Salvatore Cernuzio – Città del Vaticano

Il pensiero è per i bambini. Tutti i bambini, quelli ucraini deportati in Russia per il cui ritorno a casa la Santa Sede si sta impegnando attivamente; quelli che perdono la vita nei drammatici viaggi su barconi nel Mediterraneo, per cui la Santa Sede chiede un impegno “condiviso” della comunità internazionale. Il cardinale Pietro Parolin, segretario di Stato, è a Nettuno in visita al Santuario di Maria Goretti, la santa bambina di cui oggi, 10 luglio, celebra la memoria liturgica. E proprio la vicenda della piccola martire, vittima di omicidio a seguito di un tentativo di stupro, canonizzata da Pio XII nel 1950, dà lo spunto a Parolin per rilanciare l’appello a risparmiare i minori da ogni forma di violenza, afferma il porporato intervistato a margine dell’evento da Canale 81 Lazio.

“Certamente la storia di santa Maria Goretti è un richiamo forte a sottrarre i bambini ad ogni tipo di abuso, ogni tipo di violenza, per assicurare loro una vita e uno sviluppo normali”, dice il cardinale.  “Questa festa è davvero un invito a darsi da fare di più in questo senso.
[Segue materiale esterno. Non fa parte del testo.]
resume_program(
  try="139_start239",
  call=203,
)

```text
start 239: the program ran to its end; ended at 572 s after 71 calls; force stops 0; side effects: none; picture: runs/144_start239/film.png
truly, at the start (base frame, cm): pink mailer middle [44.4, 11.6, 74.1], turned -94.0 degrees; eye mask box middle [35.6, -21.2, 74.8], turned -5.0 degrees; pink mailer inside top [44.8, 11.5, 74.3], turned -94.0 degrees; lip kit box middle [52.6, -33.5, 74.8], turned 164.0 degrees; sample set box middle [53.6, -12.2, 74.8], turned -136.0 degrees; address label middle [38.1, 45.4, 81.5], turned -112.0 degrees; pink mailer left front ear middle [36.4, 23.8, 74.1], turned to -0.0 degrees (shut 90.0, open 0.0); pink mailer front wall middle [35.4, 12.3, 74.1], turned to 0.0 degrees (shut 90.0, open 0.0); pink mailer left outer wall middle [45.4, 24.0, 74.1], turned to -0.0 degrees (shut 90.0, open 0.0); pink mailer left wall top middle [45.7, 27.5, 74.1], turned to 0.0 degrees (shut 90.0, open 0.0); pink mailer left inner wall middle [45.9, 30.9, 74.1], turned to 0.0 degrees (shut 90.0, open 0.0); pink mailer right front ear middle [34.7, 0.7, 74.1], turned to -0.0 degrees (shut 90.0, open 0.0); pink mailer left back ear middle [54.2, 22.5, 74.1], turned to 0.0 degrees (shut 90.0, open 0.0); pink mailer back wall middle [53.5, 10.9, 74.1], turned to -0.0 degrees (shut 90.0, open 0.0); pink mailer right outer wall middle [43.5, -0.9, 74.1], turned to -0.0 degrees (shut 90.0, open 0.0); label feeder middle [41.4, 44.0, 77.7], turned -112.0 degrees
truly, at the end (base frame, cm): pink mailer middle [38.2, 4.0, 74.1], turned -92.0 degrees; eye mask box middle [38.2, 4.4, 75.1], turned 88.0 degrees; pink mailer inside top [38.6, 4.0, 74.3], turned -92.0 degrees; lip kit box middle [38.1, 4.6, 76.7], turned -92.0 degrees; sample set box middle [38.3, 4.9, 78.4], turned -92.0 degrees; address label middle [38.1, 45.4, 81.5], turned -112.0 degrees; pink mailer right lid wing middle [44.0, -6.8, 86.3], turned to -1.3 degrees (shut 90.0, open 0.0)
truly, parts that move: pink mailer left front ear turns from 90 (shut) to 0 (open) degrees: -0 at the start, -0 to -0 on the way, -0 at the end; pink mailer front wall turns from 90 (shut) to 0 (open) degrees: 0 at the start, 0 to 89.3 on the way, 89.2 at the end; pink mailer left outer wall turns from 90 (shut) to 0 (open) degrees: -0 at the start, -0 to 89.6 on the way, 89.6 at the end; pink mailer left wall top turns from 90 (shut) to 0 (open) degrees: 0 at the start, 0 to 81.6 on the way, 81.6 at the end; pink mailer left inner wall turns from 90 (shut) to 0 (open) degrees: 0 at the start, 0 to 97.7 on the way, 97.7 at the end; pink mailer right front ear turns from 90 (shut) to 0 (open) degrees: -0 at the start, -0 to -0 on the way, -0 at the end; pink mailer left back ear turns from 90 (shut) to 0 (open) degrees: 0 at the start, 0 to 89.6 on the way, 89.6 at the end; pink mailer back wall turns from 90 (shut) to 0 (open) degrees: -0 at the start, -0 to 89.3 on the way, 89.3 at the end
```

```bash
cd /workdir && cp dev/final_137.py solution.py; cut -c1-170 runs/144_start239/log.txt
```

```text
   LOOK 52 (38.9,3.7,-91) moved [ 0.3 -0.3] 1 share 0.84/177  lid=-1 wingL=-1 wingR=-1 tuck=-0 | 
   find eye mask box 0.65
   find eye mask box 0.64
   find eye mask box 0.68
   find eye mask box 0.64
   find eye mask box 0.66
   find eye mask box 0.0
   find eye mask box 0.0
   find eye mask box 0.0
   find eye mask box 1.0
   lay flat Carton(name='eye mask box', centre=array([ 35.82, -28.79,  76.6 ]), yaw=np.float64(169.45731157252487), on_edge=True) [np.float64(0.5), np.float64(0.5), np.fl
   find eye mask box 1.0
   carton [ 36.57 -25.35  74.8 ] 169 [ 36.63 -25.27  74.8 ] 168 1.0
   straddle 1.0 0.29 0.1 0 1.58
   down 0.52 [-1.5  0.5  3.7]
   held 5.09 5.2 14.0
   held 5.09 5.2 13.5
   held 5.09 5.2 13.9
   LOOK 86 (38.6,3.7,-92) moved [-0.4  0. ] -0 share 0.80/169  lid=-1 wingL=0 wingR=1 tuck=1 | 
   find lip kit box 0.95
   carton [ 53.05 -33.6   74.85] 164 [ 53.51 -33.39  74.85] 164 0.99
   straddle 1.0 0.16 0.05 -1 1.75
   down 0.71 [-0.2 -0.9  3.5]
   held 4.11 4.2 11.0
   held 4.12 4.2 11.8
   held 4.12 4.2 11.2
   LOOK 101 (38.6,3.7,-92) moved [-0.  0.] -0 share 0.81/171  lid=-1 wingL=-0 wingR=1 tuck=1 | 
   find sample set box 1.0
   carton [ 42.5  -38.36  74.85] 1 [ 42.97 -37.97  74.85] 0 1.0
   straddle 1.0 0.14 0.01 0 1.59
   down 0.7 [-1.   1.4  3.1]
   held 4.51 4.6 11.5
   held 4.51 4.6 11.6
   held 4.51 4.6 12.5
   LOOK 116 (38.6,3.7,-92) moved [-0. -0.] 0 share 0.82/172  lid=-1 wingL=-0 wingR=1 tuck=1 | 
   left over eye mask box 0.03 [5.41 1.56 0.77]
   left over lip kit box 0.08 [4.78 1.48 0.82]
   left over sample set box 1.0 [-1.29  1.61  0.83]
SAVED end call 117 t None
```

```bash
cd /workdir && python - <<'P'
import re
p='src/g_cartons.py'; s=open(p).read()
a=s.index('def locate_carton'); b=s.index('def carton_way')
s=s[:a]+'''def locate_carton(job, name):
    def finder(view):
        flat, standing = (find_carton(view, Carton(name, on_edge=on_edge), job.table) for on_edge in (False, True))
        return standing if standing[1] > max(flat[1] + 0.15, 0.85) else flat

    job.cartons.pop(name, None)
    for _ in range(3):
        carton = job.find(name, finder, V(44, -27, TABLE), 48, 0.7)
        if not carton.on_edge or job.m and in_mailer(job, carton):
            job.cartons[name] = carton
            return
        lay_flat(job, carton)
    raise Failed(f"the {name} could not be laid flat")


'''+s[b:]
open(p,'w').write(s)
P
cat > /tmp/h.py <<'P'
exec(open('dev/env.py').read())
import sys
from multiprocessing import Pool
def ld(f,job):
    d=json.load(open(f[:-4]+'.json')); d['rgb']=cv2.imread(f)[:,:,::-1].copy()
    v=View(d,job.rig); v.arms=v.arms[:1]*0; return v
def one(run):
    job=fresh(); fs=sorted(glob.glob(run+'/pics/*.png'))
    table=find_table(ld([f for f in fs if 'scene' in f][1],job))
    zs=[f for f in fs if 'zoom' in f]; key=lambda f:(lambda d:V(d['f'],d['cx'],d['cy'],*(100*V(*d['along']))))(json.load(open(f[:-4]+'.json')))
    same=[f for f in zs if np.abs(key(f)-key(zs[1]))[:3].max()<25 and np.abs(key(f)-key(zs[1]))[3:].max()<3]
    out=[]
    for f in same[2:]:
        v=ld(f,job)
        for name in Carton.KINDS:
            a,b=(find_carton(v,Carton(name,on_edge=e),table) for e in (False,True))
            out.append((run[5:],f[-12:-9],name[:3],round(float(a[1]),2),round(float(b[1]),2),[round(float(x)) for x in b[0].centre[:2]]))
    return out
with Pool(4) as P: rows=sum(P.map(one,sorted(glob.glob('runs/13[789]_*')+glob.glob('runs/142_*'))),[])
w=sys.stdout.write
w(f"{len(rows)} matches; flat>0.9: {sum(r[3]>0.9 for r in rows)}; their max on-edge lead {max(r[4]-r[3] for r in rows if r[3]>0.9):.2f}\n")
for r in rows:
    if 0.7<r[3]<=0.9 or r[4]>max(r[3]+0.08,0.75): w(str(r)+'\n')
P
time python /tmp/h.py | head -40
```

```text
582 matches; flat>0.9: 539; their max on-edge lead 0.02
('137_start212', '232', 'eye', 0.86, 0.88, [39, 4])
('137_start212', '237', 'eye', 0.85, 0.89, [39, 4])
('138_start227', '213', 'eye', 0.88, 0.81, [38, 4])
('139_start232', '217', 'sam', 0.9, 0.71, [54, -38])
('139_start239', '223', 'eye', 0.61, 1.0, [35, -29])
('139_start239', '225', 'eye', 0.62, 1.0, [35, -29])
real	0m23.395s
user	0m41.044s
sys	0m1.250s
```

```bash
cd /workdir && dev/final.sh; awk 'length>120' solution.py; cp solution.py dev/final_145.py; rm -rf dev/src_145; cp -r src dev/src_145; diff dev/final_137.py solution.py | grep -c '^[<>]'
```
Anche perché i bambini di oggi sono il futuro di domani, è importante che crescano in un ambiente sano, che favorisce la loro personalità in tutti i sensi”.   

I bambini ucraini in una situazione tragica

Il cardinale non può dimenticare i bambini dell’Ucraina vittima da oltre sedici mesi dell’aggressione russa: “Stanno vivendo una situazione davvero tragica”, dice. Soffermandosi sulla questione della deportazione di circa 19 mila minori ucraini in Russia, il Segretario di Stato ribadisce come già in altre occasioni che “la Santa Sede si sta impegnando molto attivamente su questo punto per assicurare un ritorno dei bambini alle loro famiglie, ai loro genitori e alla terra da cui provengono”. Era stata questa una esplicita richiesta di aiuto del presidente ucraino Volodymir Zelensky al Papa, durante l’udienza del maggio scorso.

La missione di Zuppi

Il tema è poi stato centrale anche nella recente missione a Mosca di fine giugno del cardinale Matteo Maria Zuppi, presidente della Cei e inviato del Papa in Ucraina e Russia per “allentare le tensioni del conflitto”. Nella sua seconda giornata nella capitale russa, il cardinale aveva incontrato pure Marija L’vova-Belova, commissaria per i Diritti dei bambini. E di recente, presentando il libro “Il grido della pace” a Roma, aveva riferito che la priorità di questo tempo è “quella di lavorare per i più svantaggiati, come i bambini, e vedere se si riesce ad avviare il meccanismo per loro e aiutare la parte umanitaria. Speriamo che si cominci dai più piccoli, da quelli che sono più fragili. I bambini devono poter tornare in Ucraina. Il prossimo passo, quindi, sarà prima la verifica dei bambini e poi vedere come farli tornare, a partire dai più fragili”.

“La missione di Zuppi – rimarca Parolin – si è concentrata molto su questo punto con qualche spiraglio positivo. Da parte russa si è dimostrata una certa apertura, una certa attenzione – annota il cardinale – speriamo che si possano mettere in atto dei meccanismi che permettano di realizzare, applicare, portare avanti questo cammino”.

Migrazioni, serve impegno della comunità internazionale

Uguale apprensione il cardinale la esprime anche per tutti i bambini coinvolti nel fenomeno migratorio: “Sono le prime vittime che più vengono colpite da questo enorme dramma”, rileva il porporato. In particolare, invita a rivolgere un pensiero “a tutti i bambini che sono morti durante le traversate nel Mediterraneo per cercare pace dove ci sono conflitti e guerre, per trovare sviluppo e possibilità di una vita degna dove invece ci sono condizioni di sottosviluppo e grande miseria”. Anche qui, il segretario di Stato richiama “l’impegno della comunità internazionale” perché possa “assumersi insieme il problema”. “Insieme”, sottolinea: “Questo è quello che noi chiediamo in riferimento agli ultimi sviluppi che abbiamo visto in Unione Europea, cioè che sia un problema condiviso. Perché se sarà affrontato come un problema condiviso, avremo più possibilità di trovare delle soluzioni valide ed efficaci”.